En este país todo es invasión. Hace unos años decidí que Comercial Mexicana no era para mí, los anuncios de señoras gritonas persiguiendo a Julio Regalado me hacían cambiar de estación de inmediato. Desde entonces no recuerdo ninguna compra importante en la Comer y sí mucha risa cuando su cansón Vas al súper o a la cómer se transformó en Vas al súper o a la quiebra. El chiste no es mío. El festejo sí. Y vaya que el catarrito de la economía se empezó a complicar en ese momento.
Pero decía, en este país todo es invasión. Me baño, me visto, me disparo una decena de rocíos de loción y tomo mi rumbo. Si soy peatón las fritangas se encargarán de contrarrestar mi fragancia. Yo invado el mundo con mi olor ... sí pero yo soy yo, y mis lociones son buenas. Las fritangas me gustan, pero no cuando están a mi paso. Recién he viajado mucho en transporte público. Es difícil tomar el metro sin toparse con alguien equipado con una mochila con bocinas vendiendo algún disco mp3 con música pirata. Hay de todo, hasta la Biblia. Intento ponerme los audífonos, aislarme del mundo, pero hasta allí en mi cápsula se mete el sonido del disco en turno.

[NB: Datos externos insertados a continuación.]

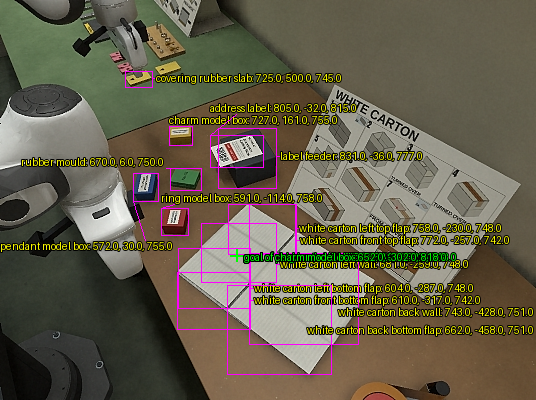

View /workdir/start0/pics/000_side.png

El ambulantaje nunca nos deja caminar, ni en lugares muy transitados por peatones tenemos amplitud. El tráfico peatonal también es difícil. Pero ampliar banquetas siempre es temido ante la posibilidad de que el comercio se expanda sin límite y pareciera que a los mexicanos no nos gusta la amplitud. Los caminos se estrechan quizá para no perder la calidez nacional. Nunca había encontrado un espacio tan difícil para caminar como el centro de Azcapotzalco justo ayer. Tenía prisa, llegaba tardísimo a una comida, al celular se le había acabado la pila por tanto tuitear, no tenía cómo avisar. Tampoco dónde caminar. Menos de 50 centímetros para los dos sentidos de circulación. Caminar bajo el arroyo tampoco era opción, a penas había espacio para los autos. Aún así desafié a un camión. Se apartó de mi camino y continué la marcha para evitar la vendimia navideña.

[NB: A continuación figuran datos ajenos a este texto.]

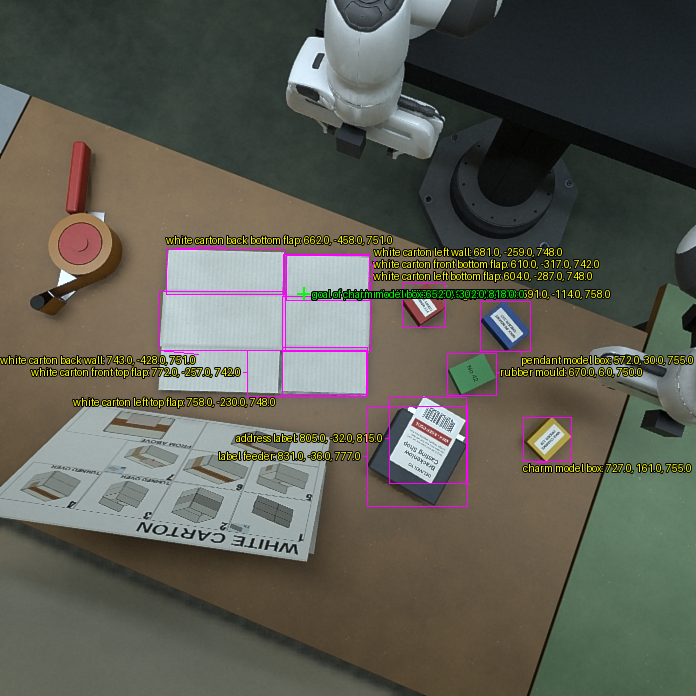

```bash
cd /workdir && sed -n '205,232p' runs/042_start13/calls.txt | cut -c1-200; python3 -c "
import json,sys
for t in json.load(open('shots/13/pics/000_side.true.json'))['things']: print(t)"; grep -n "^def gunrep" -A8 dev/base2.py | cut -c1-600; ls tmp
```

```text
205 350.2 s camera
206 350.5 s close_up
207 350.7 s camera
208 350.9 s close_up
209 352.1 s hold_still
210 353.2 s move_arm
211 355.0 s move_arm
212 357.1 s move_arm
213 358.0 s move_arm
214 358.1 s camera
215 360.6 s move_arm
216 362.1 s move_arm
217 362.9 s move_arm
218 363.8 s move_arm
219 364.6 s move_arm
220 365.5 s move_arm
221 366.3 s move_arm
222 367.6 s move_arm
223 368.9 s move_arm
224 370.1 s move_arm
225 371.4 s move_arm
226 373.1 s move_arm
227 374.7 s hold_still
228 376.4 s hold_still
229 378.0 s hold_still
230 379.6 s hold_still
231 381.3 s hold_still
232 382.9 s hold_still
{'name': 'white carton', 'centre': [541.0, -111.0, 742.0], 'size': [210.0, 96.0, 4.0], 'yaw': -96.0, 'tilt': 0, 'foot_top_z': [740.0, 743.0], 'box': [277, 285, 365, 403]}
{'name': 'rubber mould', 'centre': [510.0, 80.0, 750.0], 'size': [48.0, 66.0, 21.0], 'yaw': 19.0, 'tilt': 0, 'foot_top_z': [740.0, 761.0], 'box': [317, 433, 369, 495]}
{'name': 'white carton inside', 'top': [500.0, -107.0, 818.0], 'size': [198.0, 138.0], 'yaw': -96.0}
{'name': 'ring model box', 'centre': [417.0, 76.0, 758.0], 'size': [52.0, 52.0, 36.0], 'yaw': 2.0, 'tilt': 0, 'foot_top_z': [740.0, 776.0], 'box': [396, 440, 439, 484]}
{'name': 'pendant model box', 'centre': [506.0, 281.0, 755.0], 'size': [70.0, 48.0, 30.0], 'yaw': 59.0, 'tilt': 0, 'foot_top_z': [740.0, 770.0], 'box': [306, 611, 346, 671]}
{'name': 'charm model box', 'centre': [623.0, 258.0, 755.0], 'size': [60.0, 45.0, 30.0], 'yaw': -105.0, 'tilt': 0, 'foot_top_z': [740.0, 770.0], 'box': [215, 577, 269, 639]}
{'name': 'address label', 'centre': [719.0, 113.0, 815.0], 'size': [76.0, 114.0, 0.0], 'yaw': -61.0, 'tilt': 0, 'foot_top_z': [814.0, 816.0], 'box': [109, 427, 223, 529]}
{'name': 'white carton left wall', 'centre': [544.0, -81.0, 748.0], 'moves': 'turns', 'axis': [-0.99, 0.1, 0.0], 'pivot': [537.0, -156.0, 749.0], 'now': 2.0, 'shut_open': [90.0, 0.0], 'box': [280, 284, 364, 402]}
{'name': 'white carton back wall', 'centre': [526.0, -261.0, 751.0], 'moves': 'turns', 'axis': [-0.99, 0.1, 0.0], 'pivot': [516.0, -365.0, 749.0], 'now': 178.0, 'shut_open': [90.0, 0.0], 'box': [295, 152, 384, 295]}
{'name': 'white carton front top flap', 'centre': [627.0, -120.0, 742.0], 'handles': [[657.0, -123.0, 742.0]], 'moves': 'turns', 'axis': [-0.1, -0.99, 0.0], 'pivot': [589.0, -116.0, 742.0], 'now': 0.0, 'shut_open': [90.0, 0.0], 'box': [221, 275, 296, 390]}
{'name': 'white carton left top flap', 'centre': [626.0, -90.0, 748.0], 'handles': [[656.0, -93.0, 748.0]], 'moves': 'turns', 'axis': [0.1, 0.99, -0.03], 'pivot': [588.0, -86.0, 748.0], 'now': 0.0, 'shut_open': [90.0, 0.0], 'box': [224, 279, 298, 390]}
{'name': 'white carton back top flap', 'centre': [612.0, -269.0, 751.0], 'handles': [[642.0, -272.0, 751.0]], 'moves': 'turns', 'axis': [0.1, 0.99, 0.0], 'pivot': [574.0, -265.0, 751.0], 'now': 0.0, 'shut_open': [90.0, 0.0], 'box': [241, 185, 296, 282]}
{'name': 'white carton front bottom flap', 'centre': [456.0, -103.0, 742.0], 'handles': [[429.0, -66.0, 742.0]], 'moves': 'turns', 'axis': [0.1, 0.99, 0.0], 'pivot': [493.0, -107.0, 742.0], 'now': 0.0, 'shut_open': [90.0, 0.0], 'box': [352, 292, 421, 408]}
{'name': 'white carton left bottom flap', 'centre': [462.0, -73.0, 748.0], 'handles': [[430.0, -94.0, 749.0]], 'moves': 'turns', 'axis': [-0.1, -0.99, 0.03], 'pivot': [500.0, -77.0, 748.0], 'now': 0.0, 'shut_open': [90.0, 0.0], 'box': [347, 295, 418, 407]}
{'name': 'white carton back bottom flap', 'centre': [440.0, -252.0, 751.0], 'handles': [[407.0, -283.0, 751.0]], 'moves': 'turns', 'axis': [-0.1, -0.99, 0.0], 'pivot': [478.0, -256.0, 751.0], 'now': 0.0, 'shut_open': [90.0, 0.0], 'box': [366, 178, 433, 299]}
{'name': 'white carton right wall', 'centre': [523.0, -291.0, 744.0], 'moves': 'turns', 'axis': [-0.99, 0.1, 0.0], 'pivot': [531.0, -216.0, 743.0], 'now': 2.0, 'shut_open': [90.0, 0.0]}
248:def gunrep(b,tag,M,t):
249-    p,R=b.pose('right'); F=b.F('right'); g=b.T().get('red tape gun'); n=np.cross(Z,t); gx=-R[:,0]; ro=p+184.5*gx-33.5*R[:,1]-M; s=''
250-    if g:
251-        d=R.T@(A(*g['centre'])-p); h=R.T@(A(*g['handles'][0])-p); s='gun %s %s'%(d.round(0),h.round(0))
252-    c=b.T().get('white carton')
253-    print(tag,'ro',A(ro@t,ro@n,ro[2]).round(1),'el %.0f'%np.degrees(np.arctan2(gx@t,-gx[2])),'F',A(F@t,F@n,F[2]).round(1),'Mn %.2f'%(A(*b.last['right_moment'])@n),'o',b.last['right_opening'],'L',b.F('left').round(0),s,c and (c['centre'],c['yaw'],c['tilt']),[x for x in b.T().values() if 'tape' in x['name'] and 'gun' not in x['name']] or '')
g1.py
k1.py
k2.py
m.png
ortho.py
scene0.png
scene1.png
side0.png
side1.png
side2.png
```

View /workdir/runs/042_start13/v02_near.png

Cuando voy a un restorán puedo salir corriendo en cuanto empieza la música. Cerca de la casa hay unos tacos bastante malos, pero si camino un poco más llego a los de Xotepingo, no son de locura pero son mejores, sólo que a veces hay música así que los evito. Un día tenía prisa, llegué a comer al Toks y no tenía mesas, caminé al negocio hermano de la cadena, el Campanario, en el momento en que iban a darme la mesa escuché los primeros acordes Hay música ya me voy, maldije el lugar y corrí a la comida rápida.
Desde niño he relacionado las fiestas de los pueblos con los cohetes, pero fue hasta que viví en un pueblo cuando me di cuenta de lo invasivo de esta costumbre. Cuando llega el día de la fiesta (todos los pueblos tienen su fiesta principal, la de la Virgen de Guadalupe, y las de otros santos importantes) organizan procesiones y detrás van dos o tres encendiendo cohetes que no tienen mayor chiste que el importunar al prójimo. Se elevan, explotan y segundos después me importunan. Es la pirotecnia de colores la que me agrada, pero esa la usan para clausurar la fiesta. Disfruto más la vida desde que dejé Magdalena Atlazolpa. Para colmo, por razones políticas terminé muy vinculado a las mayordomías de San Juanico Nextipac y me nombraron mayordomo. Pagué un par de mariachis en sendas fiestas y listo. No lo vuelvo a hacer. Bueno no sé. Tal vez otra campaña me obligue a suavizar mi posición al respecto, pero no lo recomiendo, no da votos, no genera felicidad, hace ruido.
Claro, las fiestas de los pueblos no se quedan sólo en los cohetes y los mariachis de los políticos, pueden cerrar calles por una semana, instalar juegos mecánicos en avenidas, hay ambulantes, conciertos, gente y más gente.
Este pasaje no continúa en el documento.